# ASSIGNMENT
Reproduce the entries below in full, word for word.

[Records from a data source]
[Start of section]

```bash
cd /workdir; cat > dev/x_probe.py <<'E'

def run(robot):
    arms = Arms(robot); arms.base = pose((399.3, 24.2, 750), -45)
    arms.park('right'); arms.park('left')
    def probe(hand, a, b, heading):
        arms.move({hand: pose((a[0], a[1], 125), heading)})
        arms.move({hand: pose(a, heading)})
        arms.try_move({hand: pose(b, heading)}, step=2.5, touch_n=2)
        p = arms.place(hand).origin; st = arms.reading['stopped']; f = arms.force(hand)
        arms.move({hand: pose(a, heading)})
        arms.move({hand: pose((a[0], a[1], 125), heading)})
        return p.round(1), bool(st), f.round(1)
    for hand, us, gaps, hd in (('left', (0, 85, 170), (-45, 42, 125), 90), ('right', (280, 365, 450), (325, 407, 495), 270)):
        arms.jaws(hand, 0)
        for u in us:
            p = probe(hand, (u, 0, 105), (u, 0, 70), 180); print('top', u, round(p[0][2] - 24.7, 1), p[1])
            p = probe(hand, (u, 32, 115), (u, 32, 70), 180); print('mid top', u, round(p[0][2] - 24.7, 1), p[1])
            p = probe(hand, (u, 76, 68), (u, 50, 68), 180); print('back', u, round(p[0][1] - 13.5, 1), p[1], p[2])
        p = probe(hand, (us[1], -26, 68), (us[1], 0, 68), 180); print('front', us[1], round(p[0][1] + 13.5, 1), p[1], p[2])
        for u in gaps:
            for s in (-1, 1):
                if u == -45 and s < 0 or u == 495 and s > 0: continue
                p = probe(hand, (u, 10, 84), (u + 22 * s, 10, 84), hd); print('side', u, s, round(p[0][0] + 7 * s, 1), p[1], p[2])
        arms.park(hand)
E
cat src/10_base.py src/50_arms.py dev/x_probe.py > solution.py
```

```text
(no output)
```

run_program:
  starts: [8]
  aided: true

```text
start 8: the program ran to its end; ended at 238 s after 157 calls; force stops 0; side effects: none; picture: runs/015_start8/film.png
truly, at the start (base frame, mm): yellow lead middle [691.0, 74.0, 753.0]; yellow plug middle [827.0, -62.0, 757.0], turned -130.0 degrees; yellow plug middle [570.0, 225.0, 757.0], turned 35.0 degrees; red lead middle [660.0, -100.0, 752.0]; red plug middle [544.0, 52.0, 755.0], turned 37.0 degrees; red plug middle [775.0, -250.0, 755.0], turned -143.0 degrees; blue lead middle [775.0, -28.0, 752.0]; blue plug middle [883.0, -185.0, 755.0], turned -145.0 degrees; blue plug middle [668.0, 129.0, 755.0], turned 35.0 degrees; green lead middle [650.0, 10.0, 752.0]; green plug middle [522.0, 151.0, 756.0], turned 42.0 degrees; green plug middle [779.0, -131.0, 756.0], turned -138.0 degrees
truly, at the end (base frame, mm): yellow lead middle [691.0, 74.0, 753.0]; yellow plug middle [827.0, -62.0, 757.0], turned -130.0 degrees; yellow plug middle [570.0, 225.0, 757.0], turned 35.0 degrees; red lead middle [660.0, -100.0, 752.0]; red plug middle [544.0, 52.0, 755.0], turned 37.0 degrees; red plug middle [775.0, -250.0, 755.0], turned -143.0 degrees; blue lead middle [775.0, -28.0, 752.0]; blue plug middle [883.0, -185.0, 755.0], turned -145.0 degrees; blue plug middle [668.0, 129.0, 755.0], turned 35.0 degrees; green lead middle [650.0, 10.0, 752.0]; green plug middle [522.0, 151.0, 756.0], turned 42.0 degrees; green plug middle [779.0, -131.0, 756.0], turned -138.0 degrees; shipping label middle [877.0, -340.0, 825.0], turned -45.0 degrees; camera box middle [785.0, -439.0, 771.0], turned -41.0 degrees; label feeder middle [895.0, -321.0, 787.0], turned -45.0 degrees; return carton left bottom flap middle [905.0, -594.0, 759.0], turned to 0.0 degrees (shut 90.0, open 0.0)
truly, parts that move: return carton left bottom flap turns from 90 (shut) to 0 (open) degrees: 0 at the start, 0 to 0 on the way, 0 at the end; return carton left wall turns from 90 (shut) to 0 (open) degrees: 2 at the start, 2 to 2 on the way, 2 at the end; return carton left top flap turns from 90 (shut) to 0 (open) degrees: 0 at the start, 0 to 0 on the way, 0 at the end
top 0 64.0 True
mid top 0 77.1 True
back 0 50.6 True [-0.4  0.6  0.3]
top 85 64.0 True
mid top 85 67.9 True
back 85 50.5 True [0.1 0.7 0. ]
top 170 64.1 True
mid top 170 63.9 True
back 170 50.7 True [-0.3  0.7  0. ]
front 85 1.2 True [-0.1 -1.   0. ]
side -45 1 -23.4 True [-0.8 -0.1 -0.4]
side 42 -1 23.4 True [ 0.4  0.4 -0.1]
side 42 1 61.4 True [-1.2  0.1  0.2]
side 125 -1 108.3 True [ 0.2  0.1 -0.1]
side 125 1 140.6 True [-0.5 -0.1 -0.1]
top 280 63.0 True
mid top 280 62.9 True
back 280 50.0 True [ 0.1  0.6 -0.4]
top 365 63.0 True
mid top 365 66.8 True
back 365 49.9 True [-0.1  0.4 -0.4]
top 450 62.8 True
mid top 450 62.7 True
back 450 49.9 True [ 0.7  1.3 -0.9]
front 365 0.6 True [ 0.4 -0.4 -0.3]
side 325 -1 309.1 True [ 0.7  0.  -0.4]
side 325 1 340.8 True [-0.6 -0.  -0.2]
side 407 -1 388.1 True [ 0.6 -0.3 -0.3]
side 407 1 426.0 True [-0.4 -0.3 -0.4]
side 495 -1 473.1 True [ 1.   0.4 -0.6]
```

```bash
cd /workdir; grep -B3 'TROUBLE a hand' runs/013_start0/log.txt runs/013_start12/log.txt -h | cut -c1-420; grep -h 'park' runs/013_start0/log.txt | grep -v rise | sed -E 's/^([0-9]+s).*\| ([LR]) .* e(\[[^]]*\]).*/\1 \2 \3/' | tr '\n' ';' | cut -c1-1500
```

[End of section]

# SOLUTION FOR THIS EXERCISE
```bash
cd /workdir; cat > dev/x_probe.py <<'E'

def run(robot):
    arms = Arms(robot); arms.base = pose((399.3, 24.2, 750), -45)
    arms.park('right'); arms.park('left')
    def probe(hand, a, b, heading):
        arms.move({hand: pose((a[0], a[1], 125), heading)})
        arms.move({hand: pose(a, heading)})
        arms.try_move({hand: pose(b, heading)}, step=2.5, touch_n=2)
        p = arms.place(hand).origin; st = arms.reading['stopped']; f = arms.force(hand)
        arms.move({hand: pose(a, heading)})
        arms.move({hand: pose((a[0], a[1], 125), heading)})
        return p.round(1), bool(st), f.round(1)
    for hand, us, gaps, hd in (('left', (0, 85, 170), (-45, 42, 125), 90), ('right', (280, 365, 450), (325, 407, 495), 270)):
        arms.jaws(hand, 0)
        for u in us:
            p = probe(hand, (u, 0, 105), (u, 0, 70), 180); print('top', u, round(p[0][2] - 24.7, 1), p[1])
            p = probe(hand, (u, 32, 115), (u, 32, 70), 180); print('mid top', u, round(p[0][2] - 24.7, 1), p[1])
            p = probe(hand, (u, 76, 68), (u, 50, 68), 180); print('back', u, round(p[0][1] - 13.5, 1), p[1], p[2])
        p = probe(hand, (us[1], -26, 68), (us[1], 0, 68), 180); print('front', us[1], round(p[0][1] + 13.5, 1), p[1], p[2])
        for u in gaps:
            for s in (-1, 1):
                if u == -45 and s < 0 or u == 495 and s > 0: continue
                p = probe(hand, (u, 10, 84), (u + 22 * s, 10, 84), hd); print('side', u, s, round(p[0][0] + 7 * s, 1), p[1], p[2])
        arms.park(hand)
E
cat src/10_base.py src/50_arms.py dev/x_probe.py > solution.py
```

```text
(no output)
```

run_program:
  starts: [8]
  aided: true

```text
start 8: the program ran to its end; ended at 238 s after 157 calls; force stops 0; side effects: none; picture: runs/015_start8/film.png
truly, at the start (base frame, mm): yellow lead middle [691.0, 74.0, 753.0]; yellow plug middle [827.0, -62.0, 757.0], turned -130.0 degrees; yellow plug middle [570.0, 225.0, 757.0], turned 35.0 degrees; red lead middle [660.0, -100.0, 752.0]; red plug middle [544.0, 52.0, 755.0], turned 37.0 degrees; red plug middle [775.0, -250.0, 755.0], turned -143.0 degrees; blue lead middle [775.0, -28.0, 752.0]; blue plug middle [883.0, -185.0, 755.0], turned -145.0 degrees; blue plug middle [668.0, 129.0, 755.0], turned 35.0 degrees; green lead middle [650.0, 10.0, 752.0]; green plug middle [522.0, 151.0, 756.0], turned 42.0 degrees; green plug middle [779.0, -131.0, 756.0], turned -138.0 degrees
truly, at the end (base frame, mm): yellow lead middle [691.0, 74.0, 753.0]; yellow plug middle [827.0, -62.0, 757.0], turned -130.0 degrees; yellow plug middle [570.0, 225.0, 757.0], turned 35.0 degrees; red lead middle [660.0, -100.0, 752.0]; red plug middle [544.0, 52.0, 755.0], turned 37.0 degrees; red plug middle [775.0, -250.0, 755.0], turned -143.0 degrees; blue lead middle [775.0, -28.0, 752.0]; blue plug middle [883.0, -185.0, 755.0], turned -145.0 degrees; blue plug middle [668.0, 129.0, 755.0], turned 35.0 degrees; green lead middle [650.0, 10.0, 752.0]; green plug middle [522.0, 151.0, 756.0], turned 42.0 degrees; green plug middle [779.0, -131.0, 756.0], turned -138.0 degrees; shipping label middle [877.0, -340.0, 825.0], turned -45.0 degrees; camera box middle [785.0, -439.0, 771.0], turned -41.0 degrees; label feeder middle [895.0, -321.0, 787.0], turned -45.0 degrees; return carton left bottom flap middle [905.0, -594.0, 759.0], turned to 0.0 degrees (shut 90.0, open 0.0)
truly, parts that move: return carton left bottom flap turns from 90 (shut) to 0 (open) degrees: 0 at the start, 0 to 0 on the way, 0 at the end; return carton left wall turns from 90 (shut) to 0 (open) degrees: 2 at the start, 2 to 2 on the way, 2 at the end; return carton left top flap turns from 90 (shut) to 0 (open) degrees: 0 at the start, 0 to 0 on the way, 0 at the end
top 0 64.0 True
mid top 0 77.1 True
back 0 50.6 True [-0.4  0.6  0.3]
top 85 64.0 True
mid top 85 67.9 True
back 85 50.5 True [0.1 0.7 0. ]
top 170 64.1 True
mid top 170 63.9 True
back 170 50.7 True [-0.3  0.7  0. ]
front 85 1.2 True [-0.1 -1.   0. ]
side -45 1 -23.4 True [-0.8 -0.1 -0.4]
side 42 -1 23.4 True [ 0.4  0.4 -0.1]
side 42 1 61.4 True [-1.2  0.1  0.2]
side 125 -1 108.3 True [ 0.2  0.1 -0.1]
side 125 1 140.6 True [-0.5 -0.1 -0.1]
top 280 63.0 True
mid top 280 62.9 True
back 280 50.0 True [ 0.1  0.6 -0.4]
top 365 63.0 True
mid top 365 66.8 True
back 365 49.9 True [-0.1  0.4 -0.4]
top 450 62.8 True
mid top 450 62.7 True
back 450 49.9 True [ 0.7  1.3 -0.9]
front 365 0.6 True [ 0.4 -0.4 -0.3]
side 325 -1 309.1 True [ 0.7  0.  -0.4]
side 325 1 340.8 True [-0.6 -0.  -0.2]
side 407 -1 388.1 True [ 0.6 -0.3 -0.3]
side 407 1 426.0 True [-0.4 -0.3 -0.4]
side 495 -1 473.1 True [ 1.   0.4 -0.6]
```

```bash
cd /workdir; grep -B3 'TROUBLE a hand' runs/013_start0/log.txt runs/013_start12/log.txt -h | cut -c1-420; grep -h 'park' runs/013_start0/log.txt | grep -v rise | sed -E 's/^([0-9]+s).*\| ([LR]) .* e(\[[^]]*\]).*/\1 \2 \3/' | tr '\n' ';' | cut -c1-1500
```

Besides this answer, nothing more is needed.